Ce mode de nomination conditionnelle est aussi appelé conditionnalat. Ces conditionnalats sont accordés pour une durée de six mois à cinq ans, mais comme nous l’avons vu, cela demeure théorique.
Indépendamment d’aspects « occultes », il est un facteur important qui explique à la fois le nombre élevé de généraux en deuxième section et le fait que pratiquement aucun ne peut servir en première section jusqu’à la limite d’âge de son grade.

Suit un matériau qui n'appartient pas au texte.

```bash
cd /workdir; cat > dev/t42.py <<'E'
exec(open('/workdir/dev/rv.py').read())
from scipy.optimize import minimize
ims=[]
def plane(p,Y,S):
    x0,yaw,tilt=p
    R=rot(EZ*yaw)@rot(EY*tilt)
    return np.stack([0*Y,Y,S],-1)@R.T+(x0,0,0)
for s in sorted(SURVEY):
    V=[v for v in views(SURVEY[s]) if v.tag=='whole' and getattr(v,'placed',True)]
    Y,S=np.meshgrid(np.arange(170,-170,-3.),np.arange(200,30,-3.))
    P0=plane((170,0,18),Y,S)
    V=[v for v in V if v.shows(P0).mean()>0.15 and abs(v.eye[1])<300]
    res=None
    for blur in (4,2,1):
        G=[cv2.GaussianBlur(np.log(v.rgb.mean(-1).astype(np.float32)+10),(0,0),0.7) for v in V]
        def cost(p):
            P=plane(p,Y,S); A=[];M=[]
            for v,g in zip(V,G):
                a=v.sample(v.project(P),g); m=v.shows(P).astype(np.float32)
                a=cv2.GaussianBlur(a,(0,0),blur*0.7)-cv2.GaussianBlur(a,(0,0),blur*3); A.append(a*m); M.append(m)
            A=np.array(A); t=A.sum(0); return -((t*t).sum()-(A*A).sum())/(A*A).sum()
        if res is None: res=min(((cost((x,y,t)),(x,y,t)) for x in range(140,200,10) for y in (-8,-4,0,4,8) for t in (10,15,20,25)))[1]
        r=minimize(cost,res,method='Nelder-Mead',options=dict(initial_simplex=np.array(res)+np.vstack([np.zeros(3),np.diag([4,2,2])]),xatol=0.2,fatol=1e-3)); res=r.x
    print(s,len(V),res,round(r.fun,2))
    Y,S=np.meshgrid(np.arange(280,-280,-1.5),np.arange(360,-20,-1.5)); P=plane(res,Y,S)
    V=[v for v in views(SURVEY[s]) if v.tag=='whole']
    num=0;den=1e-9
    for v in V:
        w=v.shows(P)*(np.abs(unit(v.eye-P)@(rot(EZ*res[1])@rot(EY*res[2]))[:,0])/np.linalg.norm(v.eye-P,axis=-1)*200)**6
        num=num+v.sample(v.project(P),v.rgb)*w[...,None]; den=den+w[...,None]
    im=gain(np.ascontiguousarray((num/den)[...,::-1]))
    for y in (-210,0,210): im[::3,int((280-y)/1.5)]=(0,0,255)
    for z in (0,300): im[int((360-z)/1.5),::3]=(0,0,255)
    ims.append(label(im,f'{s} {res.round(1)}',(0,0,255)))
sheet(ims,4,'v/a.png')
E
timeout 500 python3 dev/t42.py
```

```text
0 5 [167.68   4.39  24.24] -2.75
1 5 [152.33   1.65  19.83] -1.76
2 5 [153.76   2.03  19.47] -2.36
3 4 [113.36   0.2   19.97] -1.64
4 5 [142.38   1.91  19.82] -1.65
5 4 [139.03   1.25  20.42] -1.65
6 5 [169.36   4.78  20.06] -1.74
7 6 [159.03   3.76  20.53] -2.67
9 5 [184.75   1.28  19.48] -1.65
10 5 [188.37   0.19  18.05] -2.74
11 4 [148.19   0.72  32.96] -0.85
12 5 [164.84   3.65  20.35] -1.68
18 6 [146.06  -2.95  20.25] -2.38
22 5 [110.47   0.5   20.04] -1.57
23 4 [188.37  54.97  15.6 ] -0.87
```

Notre armée comptait encore près de 500 000 hommes en 1989, hors gendarmerie, et n’en compte plus aujourd’hui qu’environ 230 000, ce nombre étant appelé à diminuer encore significativement d’ici très peu de temps comme chacun sait. Or la majeure partie de l’encadrement de cette armée de 500 000 hommes est demeuré en place pour sa plus grande part et il ne pouvait en être autrement compte tenu de la spécificité des formations en dépit de la mise en place d’incitations financières au départ. Ce surnombre conjoncturel va donc perdurer pour nos officiers généraux jusqu’à ce que la mort fasse son œuvre. Le nombre d’officiers généraux en poste aujourd’hui est bien moindre qu’en 1989, ce qui augure d’une baisse proportionnelle des effectifs de la deuxième section dans une vingtaine d’années…
La diminution du nombre de postes pose aussi le problème de la gestion des carrières d’officiers qui n’ont pas démérité et qui voient les perspectives d’avancement s’étioler par rapport à ce qui leur était promis lorsqu’ils sont entrés en école d’officiers. Ce problème explique en partie le conditionnalat, mais en partie seulement. Tout cela tient en revanche d’un bricolage ou tout est permis…
On assiste depuis quelques années à un allongement des durées de grade, qui avaient fortement diminué il y a bien longtemps pour augmenter l’attractivité financière des carrières militaires, l’augmentation de salaire étant davantage liée à l’avancement en grade qu’à l’ancienneté. À titre d’illustration, un certain De Gaulle est resté 12 ans capitaine à une époque ou la moyenne du séjour à ce grade était de 16 années ! Cette moyenne est aujourd’hui de 6 à 7 ans, augmentée d’un an par rapport à la fin des années 90. Si ce phénomène se propage jusqu’à la haute hiérarchie, l’accession au grade de général sera elle aussi repoussée de plusieurs années, ce qui serait cohérent avec le désir de repousser l’âge de l’admission en deuxième section, mais qui pourrait aussi être de nature à mécontenter des serviteurs de l’État bien « logés » : on quitte là le domaine du rationnel… Les réflexions en cours ne semblent cependant pas aller dans ce sens, ce qui est choquant au regard de ce qui est imposé à l’ensemble de la hiérarchie militaire, sous-officiers compris. Au contraire, il est question de revalorisations diverses, d’avantageuses mesures de dégagement des cadres… Une grande partie des officiers comprend bien que les carrières des colonels et généraux obéissent à d’autres règles… Il se dit que la pratique du conditionnalat devrait, sinon disparaître, du moins fortement diminuer : à titre personnel, je ne le crois pas du tout. C’est un serpent de mer vieux de 15 ans au moins et il présente tant d’avantages pour le Pouvoir républicain que le principe n’en sera pas abrogé : on adoptera un autre mot, mais la pratique perdurera. Pourquoi supprimer un si efficace moyen de pression et de contrôle de la haute hiérarchie militaire ?
Il est vraisemblable que la fin de carrière problématique des colonels et généraux n’est pas étrangère au pourrissement général de l’État, à l’atmosphère de corruption générale, de renoncement et de trahison. Colonels et généraux ont en effet d’abord été de jeunes lieutenants, hommes de principes et de conviction pour la plupart, et il devient sans doute difficile, le poids des années venant, de servir un appareil politique dans lequel on ne croit plus ! La corruption de l’âme, synonyme d’accession aux grades ultimes, ne doit pas être sans conséquences pour les moins arrivistes.